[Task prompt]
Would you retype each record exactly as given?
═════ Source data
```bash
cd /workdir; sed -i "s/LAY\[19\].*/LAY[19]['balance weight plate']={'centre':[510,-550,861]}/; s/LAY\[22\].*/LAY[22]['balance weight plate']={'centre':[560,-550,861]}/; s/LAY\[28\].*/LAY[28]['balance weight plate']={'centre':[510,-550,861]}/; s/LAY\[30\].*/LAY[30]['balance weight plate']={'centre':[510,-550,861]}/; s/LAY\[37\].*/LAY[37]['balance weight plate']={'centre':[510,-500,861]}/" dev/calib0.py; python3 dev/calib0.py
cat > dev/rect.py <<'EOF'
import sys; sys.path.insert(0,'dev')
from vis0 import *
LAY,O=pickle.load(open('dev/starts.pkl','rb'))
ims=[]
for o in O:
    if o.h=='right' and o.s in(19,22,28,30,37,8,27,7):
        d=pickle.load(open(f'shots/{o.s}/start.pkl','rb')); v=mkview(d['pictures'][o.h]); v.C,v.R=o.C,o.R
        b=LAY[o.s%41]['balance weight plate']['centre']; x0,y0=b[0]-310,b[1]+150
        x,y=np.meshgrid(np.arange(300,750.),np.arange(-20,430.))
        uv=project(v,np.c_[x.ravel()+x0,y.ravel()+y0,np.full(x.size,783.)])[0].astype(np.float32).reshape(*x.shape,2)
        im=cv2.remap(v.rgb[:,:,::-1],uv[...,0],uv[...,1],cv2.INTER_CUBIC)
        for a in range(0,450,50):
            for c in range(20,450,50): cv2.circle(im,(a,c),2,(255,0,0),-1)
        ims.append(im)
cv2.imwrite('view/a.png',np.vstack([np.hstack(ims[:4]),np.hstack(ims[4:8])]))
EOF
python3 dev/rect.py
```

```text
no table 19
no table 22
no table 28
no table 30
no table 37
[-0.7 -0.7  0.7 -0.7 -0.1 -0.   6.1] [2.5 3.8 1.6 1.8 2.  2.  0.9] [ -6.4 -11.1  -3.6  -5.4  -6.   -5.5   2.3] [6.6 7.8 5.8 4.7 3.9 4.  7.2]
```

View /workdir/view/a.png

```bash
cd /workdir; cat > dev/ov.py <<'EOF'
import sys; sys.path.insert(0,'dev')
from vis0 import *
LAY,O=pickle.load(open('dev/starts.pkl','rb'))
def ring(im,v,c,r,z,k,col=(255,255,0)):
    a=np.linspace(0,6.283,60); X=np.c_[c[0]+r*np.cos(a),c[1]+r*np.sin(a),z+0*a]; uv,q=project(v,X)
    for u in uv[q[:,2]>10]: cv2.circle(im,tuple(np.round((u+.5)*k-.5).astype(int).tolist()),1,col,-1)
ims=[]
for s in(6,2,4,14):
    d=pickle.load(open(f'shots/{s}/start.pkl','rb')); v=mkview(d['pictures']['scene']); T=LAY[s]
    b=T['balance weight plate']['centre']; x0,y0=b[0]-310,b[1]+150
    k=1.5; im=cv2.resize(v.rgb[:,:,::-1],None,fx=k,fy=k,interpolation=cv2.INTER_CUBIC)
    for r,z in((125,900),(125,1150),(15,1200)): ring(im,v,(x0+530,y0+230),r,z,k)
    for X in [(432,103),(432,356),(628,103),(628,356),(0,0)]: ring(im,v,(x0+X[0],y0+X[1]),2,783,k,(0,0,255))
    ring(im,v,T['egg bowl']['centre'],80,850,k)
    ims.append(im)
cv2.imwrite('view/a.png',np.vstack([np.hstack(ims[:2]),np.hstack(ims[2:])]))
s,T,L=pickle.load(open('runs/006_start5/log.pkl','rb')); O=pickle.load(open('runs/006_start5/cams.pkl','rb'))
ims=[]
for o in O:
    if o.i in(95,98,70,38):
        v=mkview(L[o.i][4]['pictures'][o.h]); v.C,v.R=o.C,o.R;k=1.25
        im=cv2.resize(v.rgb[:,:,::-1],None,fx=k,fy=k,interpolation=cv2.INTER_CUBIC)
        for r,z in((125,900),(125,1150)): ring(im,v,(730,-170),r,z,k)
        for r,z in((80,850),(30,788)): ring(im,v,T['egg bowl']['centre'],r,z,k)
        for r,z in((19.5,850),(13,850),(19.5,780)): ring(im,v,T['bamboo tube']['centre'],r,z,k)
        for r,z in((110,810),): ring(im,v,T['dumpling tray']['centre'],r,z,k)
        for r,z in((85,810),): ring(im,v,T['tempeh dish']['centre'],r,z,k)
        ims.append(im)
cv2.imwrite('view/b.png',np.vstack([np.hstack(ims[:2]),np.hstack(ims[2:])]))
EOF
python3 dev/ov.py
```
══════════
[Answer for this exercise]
```bash
cd /workdir; sed -i "s/LAY\[19\].*/LAY[19]['balance weight plate']={'centre':[510,-550,861]}/; s/LAY\[22\].*/LAY[22]['balance weight plate']={'centre':[560,-550,861]}/; s/LAY\[28\].*/LAY[28]['balance weight plate']={'centre':[510,-550,861]}/; s/LAY\[30\].*/LAY[30]['balance weight plate']={'centre':[510,-550,861]}/; s/LAY\[37\].*/LAY[37]['balance weight plate']={'centre':[510,-500,861]}/" dev/calib0.py; python3 dev/calib0.py
cat > dev/rect.py <<'EOF'
import sys; sys.path.insert(0,'dev')
from vis0 import *
LAY,O=pickle.load(open('dev/starts.pkl','rb'))
ims=[]
for o in O:
    if o.h=='right' and o.s in(19,22,28,30,37,8,27,7):
        d=pickle.load(open(f'shots/{o.s}/start.pkl','rb')); v=mkview(d['pictures'][o.h]); v.C,v.R=o.C,o.R
        b=LAY[o.s%41]['balance weight plate']['centre']; x0,y0=b[0]-310,b[1]+150
        x,y=np.meshgrid(np.arange(300,750.),np.arange(-20,430.))
        uv=project(v,np.c_[x.ravel()+x0,y.ravel()+y0,np.full(x.size,783.)])[0].astype(np.float32).reshape(*x.shape,2)
        im=cv2.remap(v.rgb[:,:,::-1],uv[...,0],uv[...,1],cv2.INTER_CUBIC)
        for a in range(0,450,50):
            for c in range(20,450,50): cv2.circle(im,(a,c),2,(255,0,0),-1)
        ims.append(im)
cv2.imwrite('view/a.png',np.vstack([np.hstack(ims[:4]),np.hstack(ims[4:8])]))
EOF
python3 dev/rect.py
```

```text
no table 19
no table 22
no table 28
no table 30
no table 37
[-0.7 -0.7  0.7 -0.7 -0.1 -0.   6.1] [2.5 3.8 1.6 1.8 2.  2.  0.9] [ -6.4 -11.1  -3.6  -5.4  -6.   -5.5   2.3] [6.6 7.8 5.8 4.7 3.9 4.  7.2]
```

View /workdir/view/a.png

```bash
cd /workdir; cat > dev/ov.py <<'EOF'
import sys; sys.path.insert(0,'dev')
from vis0 import *
LAY,O=pickle.load(open('dev/starts.pkl','rb'))
def ring(im,v,c,r,z,k,col=(255,255,0)):
    a=np.linspace(0,6.283,60); X=np.c_[c[0]+r*np.cos(a),c[1]+r*np.sin(a),z+0*a]; uv,q=project(v,X)
    for u in uv[q[:,2]>10]: cv2.circle(im,tuple(np.round((u+.5)*k-.5).astype(int).tolist()),1,col,-1)
ims=[]
for s in(6,2,4,14):
    d=pickle.load(open(f'shots/{s}/start.pkl','rb')); v=mkview(d['pictures']['scene']); T=LAY[s]
    b=T['balance weight plate']['centre']; x0,y0=b[0]-310,b[1]+150
    k=1.5; im=cv2.resize(v.rgb[:,:,::-1],None,fx=k,fy=k,interpolation=cv2.INTER_CUBIC)
    for r,z in((125,900),(125,1150),(15,1200)): ring(im,v,(x0+530,y0+230),r,z,k)
    for X in [(432,103),(432,356),(628,103),(628,356),(0,0)]: ring(im,v,(x0+X[0],y0+X[1]),2,783,k,(0,0,255))
    ring(im,v,T['egg bowl']['centre'],80,850,k)
    ims.append(im)
cv2.imwrite('view/a.png',np.vstack([np.hstack(ims[:2]),np.hstack(ims[2:])]))
s,T,L=pickle.load(open('runs/006_start5/log.pkl','rb')); O=pickle.load(open('runs/006_start5/cams.pkl','rb'))
ims=[]
for o in O:
    if o.i in(95,98,70,38):
        v=mkview(L[o.i][4]['pictures'][o.h]); v.C,v.R=o.C,o.R;k=1.25
        im=cv2.resize(v.rgb[:,:,::-1],None,fx=k,fy=k,interpolation=cv2.INTER_CUBIC)
        for r,z in((125,900),(125,1150)): ring(im,v,(730,-170),r,z,k)
        for r,z in((80,850),(30,788)): ring(im,v,T['egg bowl']['centre'],r,z,k)
        for r,z in((19.5,850),(13,850),(19.5,780)): ring(im,v,T['bamboo tube']['centre'],r,z,k)
        for r,z in((110,810),): ring(im,v,T['dumpling tray']['centre'],r,z,k)
        for r,z in((85,810),): ring(im,v,T['tempeh dish']['centre'],r,z,k)
        ims.append(im)
cv2.imwrite('view/b.png',np.vstack([np.hstack(ims[:2]),np.hstack(ims[2:])]))
EOF
python3 dev/ov.py
```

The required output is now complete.